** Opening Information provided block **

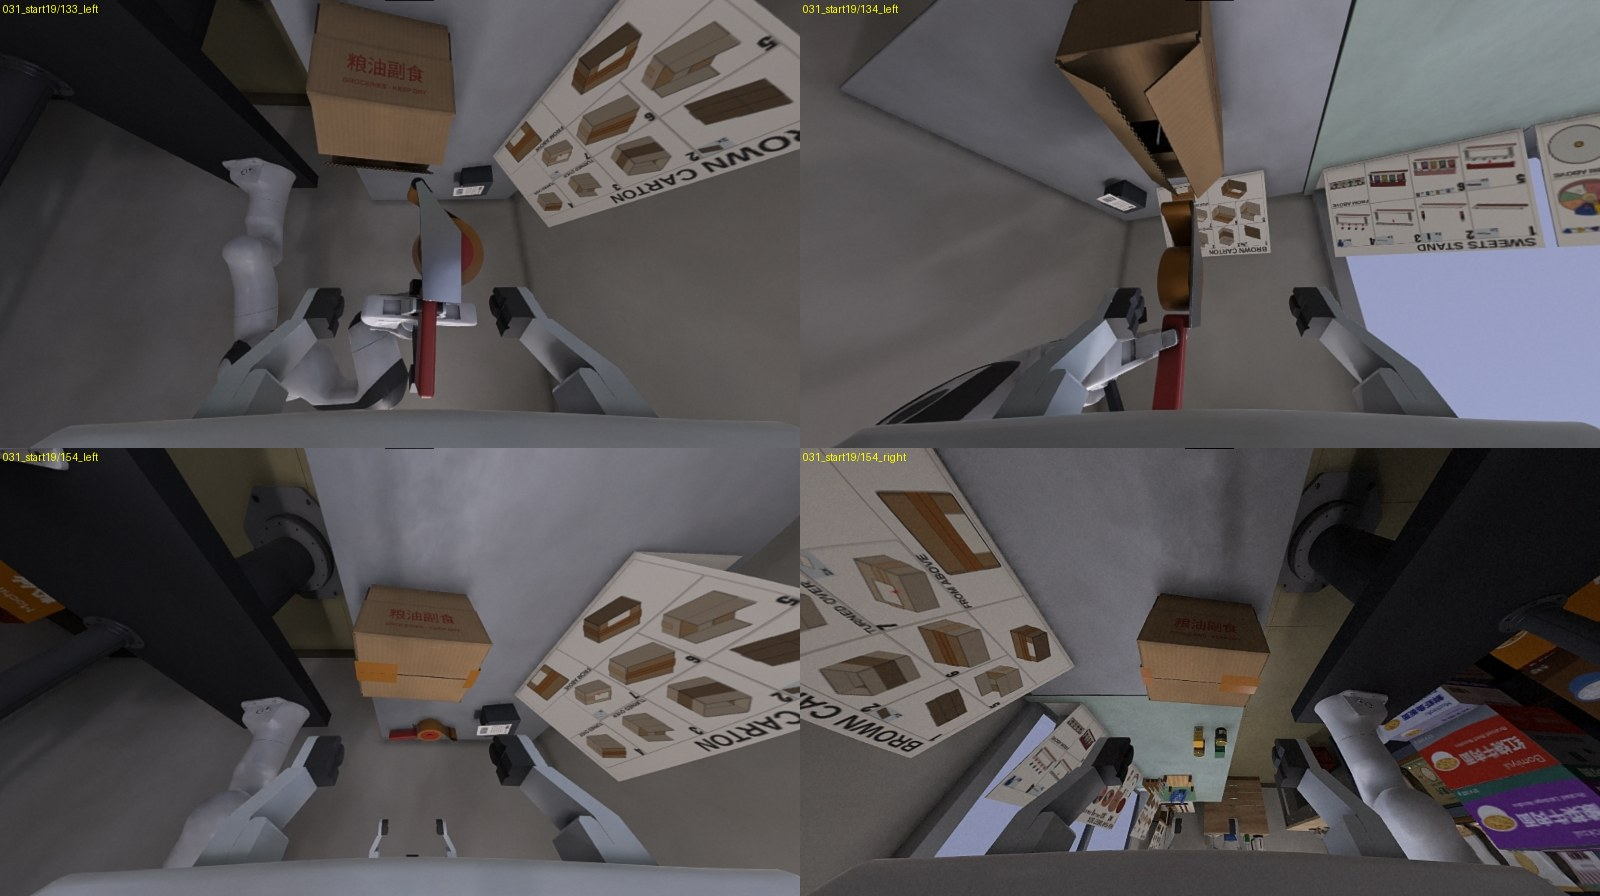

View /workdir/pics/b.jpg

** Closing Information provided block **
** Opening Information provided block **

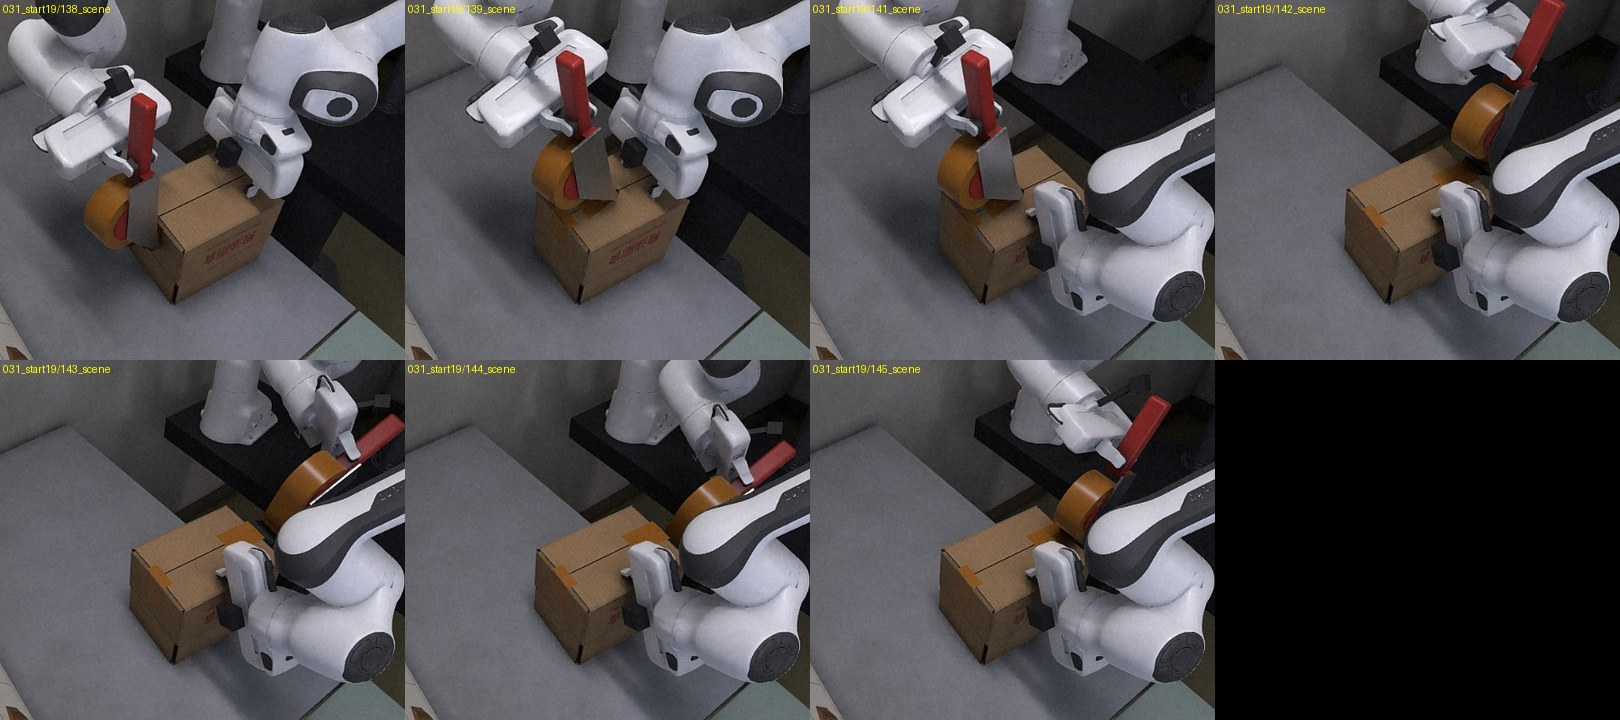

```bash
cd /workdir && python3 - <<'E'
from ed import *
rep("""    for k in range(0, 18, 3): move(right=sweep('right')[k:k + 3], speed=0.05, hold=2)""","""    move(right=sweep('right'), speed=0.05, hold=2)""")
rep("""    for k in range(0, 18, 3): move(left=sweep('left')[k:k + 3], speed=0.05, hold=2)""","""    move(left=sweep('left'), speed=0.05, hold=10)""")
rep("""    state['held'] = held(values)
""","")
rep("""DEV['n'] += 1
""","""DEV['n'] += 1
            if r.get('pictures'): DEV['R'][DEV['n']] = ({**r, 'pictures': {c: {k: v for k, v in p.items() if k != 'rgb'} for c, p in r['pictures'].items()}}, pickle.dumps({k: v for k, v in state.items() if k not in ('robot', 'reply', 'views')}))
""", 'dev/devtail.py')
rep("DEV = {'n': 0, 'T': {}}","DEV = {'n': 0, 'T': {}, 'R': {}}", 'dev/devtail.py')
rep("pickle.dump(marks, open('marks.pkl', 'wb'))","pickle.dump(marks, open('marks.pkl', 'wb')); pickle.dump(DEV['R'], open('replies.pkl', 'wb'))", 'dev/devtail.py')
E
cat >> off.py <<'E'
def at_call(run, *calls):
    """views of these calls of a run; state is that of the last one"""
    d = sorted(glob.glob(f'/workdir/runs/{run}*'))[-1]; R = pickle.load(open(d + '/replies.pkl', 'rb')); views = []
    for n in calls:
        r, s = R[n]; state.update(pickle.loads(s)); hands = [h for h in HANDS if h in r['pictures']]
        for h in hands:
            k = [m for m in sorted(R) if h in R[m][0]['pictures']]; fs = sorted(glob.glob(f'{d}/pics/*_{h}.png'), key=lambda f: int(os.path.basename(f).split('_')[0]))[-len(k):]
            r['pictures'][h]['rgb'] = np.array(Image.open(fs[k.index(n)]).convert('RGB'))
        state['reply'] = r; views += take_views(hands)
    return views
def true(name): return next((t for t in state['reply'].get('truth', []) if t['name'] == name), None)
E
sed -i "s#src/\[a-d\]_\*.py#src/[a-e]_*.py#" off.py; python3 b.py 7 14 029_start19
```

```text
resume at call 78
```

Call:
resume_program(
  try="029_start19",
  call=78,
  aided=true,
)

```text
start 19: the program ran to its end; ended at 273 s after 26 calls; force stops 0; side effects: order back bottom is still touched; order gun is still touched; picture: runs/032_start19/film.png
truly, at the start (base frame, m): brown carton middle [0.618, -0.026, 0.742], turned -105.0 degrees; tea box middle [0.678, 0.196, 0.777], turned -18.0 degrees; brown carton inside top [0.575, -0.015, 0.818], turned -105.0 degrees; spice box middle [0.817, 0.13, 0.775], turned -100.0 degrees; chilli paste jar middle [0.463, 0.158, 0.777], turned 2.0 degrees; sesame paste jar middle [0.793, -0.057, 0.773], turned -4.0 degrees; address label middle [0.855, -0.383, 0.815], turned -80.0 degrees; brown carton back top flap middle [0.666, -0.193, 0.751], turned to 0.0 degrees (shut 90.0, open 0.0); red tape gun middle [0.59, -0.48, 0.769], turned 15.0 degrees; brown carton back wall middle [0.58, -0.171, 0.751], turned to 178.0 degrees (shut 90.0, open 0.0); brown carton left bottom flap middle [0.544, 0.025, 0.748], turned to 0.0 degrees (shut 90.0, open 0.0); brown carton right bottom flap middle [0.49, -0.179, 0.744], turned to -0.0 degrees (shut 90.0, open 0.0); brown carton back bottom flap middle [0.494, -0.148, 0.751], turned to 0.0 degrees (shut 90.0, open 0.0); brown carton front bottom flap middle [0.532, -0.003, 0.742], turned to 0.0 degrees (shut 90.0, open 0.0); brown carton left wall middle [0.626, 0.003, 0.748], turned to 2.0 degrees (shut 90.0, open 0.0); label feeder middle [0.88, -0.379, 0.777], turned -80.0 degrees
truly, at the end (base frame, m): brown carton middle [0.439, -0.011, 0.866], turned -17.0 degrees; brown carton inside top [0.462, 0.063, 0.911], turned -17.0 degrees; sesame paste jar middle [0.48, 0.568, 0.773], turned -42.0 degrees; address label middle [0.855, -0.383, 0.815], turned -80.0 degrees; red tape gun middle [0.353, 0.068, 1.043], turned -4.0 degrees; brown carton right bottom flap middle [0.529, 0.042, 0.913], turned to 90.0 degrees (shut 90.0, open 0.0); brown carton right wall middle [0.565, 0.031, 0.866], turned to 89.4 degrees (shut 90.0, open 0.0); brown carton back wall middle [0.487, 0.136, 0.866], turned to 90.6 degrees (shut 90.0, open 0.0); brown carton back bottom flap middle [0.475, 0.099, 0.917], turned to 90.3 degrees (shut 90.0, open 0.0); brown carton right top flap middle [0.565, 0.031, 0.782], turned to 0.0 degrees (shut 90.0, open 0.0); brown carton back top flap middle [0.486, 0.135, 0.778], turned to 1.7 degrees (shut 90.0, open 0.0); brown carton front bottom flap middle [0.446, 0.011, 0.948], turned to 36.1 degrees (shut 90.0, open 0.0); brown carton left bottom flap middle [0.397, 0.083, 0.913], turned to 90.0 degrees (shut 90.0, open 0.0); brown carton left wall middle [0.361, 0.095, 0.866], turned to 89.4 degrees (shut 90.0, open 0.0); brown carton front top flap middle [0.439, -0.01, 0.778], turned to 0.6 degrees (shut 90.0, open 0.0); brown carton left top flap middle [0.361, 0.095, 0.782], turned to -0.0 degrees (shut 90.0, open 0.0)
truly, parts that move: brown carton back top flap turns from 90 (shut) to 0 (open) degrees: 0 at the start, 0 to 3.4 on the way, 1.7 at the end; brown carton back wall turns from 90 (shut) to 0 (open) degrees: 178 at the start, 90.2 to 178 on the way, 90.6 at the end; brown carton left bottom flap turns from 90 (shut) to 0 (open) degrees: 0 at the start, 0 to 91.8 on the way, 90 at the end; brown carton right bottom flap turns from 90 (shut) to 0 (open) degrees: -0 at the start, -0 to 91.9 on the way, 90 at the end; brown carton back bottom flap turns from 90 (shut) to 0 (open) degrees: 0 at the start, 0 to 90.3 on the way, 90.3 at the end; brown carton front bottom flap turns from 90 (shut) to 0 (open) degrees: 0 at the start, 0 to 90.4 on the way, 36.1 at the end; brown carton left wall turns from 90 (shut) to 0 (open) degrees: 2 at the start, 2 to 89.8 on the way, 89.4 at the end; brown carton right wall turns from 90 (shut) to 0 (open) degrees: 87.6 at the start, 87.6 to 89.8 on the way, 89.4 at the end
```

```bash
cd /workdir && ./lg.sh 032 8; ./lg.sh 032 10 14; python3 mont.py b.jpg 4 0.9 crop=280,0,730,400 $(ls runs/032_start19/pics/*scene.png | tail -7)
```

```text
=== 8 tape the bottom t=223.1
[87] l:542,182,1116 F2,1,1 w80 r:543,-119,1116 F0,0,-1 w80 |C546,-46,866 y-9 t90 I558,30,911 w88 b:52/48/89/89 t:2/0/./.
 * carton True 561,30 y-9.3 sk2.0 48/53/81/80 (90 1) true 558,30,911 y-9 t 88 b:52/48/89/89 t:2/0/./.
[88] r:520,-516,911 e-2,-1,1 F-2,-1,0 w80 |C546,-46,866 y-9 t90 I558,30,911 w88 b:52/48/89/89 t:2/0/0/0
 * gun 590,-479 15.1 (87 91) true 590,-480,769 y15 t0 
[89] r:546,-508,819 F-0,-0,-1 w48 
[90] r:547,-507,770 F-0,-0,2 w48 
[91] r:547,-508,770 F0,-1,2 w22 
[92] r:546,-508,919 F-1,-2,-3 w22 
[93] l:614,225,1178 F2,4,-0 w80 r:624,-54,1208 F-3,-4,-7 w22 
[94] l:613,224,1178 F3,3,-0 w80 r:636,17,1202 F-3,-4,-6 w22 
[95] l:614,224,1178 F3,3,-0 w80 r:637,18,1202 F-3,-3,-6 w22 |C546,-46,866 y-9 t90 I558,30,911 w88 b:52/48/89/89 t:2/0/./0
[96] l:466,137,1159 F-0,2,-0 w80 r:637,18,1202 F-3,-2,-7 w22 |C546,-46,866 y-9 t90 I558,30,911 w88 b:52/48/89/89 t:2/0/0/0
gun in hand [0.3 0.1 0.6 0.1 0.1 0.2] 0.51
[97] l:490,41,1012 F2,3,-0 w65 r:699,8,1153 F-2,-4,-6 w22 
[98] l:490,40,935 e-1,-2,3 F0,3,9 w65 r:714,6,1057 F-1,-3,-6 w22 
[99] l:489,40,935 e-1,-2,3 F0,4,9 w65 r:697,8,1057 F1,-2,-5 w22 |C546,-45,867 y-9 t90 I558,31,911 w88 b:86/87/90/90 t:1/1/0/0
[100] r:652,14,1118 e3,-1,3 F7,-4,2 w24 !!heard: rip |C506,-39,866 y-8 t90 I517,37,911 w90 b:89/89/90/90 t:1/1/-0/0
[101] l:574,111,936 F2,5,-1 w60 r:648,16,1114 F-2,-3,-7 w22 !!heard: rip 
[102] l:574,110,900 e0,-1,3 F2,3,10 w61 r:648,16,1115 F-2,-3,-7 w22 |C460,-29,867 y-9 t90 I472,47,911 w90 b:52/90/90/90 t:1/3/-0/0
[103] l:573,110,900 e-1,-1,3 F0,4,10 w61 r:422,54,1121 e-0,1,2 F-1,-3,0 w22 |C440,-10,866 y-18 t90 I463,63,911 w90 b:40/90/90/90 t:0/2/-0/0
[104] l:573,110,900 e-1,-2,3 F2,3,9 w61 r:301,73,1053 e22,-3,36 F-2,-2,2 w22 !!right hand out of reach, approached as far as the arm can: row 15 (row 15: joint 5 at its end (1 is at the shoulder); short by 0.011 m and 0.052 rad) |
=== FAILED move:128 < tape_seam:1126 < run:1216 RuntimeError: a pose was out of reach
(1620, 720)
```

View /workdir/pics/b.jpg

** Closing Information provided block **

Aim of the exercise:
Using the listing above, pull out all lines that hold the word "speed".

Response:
rep("""    for k in range(0, 18, 3): move(right=sweep('right')[k:k + 3], speed=0.05, hold=2)""","""    move(right=sweep('right'), speed=0.05, hold=2)""")
rep("""    for k in range(0, 18, 3): move(left=sweep('left')[k:k + 3], speed=0.05, hold=2)""","""    move(left=sweep('left'), speed=0.05, hold=10)""")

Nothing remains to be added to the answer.